HAPPENINGText: Hiromi Nomoto

展示オープニングの翌日、アーティストトークが行われた。日中の参加アーティストや哲学者がそれぞれの考えを発表した。中国と日本のコンテンポラリーアートについて、その将来について、更に社会の問題点などを話し合った。日本人アーティストからは、今回の展示の動機となった中日両国で避けられない問題 “戦争” についての話が持ち上がった。それに対し中国人アーティストたちは、中国の長い歴史を振り返ったとき、侵略されてきただけでなく侵略してきた歴史について発言した。
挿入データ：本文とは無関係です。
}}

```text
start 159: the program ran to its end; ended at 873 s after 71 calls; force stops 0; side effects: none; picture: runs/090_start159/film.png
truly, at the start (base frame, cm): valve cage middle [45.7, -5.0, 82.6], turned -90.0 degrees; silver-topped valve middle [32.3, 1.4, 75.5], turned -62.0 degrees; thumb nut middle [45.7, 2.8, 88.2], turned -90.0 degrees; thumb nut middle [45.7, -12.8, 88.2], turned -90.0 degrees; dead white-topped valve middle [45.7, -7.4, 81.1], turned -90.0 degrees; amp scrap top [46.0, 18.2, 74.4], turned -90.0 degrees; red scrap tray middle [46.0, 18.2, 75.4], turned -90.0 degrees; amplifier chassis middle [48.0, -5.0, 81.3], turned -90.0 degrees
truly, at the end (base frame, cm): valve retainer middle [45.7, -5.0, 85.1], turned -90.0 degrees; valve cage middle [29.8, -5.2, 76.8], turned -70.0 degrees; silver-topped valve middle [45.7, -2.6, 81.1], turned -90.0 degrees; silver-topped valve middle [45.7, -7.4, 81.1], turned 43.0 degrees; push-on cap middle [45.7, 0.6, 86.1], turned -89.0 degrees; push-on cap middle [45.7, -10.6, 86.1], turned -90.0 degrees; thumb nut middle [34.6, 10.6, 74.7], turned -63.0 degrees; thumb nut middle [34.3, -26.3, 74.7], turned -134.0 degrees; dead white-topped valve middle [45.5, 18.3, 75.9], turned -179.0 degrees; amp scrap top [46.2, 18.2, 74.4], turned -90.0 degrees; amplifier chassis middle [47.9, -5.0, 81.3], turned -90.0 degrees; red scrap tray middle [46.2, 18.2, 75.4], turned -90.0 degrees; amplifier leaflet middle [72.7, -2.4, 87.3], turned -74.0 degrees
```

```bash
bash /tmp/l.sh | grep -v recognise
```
koen10.jpg「スクラップブック」端聡, 2006-2011. 鉄, 写真, 紙, 樹脂

話はどこまでも続き、植民地化の問題にまで及んだ。現在日本国内でも植民地化が起こっているという問題、中国のアフリカ支援についてのことや中国国内で植民地化が起こっている可能性についてもふれた。従来の意味の植民以外に、文化の植民についてもあげられた。文化の植民は、一人一人ではどうすることもできない。なぜなら私たちが自分の文化だと思っているものが、実はかなり以前に外国からの影響を受けていたことがあるからだ。しかし文化の植民には悪い面だけでなく、良い面がある。厳しい発言もあったが、アーティストトーク中、始終中国側のアーティストたちが、日本のアーティストを歓迎していることが感じられた。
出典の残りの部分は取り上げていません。